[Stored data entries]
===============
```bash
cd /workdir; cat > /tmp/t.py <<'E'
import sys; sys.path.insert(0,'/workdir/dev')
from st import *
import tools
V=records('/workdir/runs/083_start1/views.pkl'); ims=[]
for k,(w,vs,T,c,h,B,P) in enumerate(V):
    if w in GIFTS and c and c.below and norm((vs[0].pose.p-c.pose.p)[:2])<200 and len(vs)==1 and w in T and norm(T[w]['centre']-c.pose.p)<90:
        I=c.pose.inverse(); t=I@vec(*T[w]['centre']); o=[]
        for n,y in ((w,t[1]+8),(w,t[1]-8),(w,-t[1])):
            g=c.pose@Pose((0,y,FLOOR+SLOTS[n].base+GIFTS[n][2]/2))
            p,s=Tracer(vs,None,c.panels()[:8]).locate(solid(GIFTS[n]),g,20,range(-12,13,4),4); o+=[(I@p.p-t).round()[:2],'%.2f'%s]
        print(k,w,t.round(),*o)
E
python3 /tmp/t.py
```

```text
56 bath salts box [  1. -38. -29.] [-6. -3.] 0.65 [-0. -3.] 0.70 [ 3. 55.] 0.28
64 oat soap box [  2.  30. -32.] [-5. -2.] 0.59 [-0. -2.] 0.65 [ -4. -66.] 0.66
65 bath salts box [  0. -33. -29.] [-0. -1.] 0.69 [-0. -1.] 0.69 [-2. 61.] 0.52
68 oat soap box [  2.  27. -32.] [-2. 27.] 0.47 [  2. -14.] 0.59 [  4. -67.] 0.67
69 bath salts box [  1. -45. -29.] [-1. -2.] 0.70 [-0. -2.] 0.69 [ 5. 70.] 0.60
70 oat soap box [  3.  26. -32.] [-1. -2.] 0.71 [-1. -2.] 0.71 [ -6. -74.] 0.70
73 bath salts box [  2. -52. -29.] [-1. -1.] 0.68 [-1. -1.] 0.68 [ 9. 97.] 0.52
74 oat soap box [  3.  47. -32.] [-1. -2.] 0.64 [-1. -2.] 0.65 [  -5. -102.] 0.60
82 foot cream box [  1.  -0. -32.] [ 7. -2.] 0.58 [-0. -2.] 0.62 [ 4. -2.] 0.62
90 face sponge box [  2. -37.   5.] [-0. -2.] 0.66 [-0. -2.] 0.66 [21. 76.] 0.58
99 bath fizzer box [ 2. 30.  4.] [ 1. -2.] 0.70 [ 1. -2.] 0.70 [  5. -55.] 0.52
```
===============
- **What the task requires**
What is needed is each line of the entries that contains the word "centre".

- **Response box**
    if w in GIFTS and c and c.below and norm((vs[0].pose.p-c.pose.p)[:2])<200 and len(vs)==1 and w in T and norm(T[w]['centre']-c.pose.p)<90:
        I=c.pose.inverse(); t=I@vec(*T[w]['centre']); o=[]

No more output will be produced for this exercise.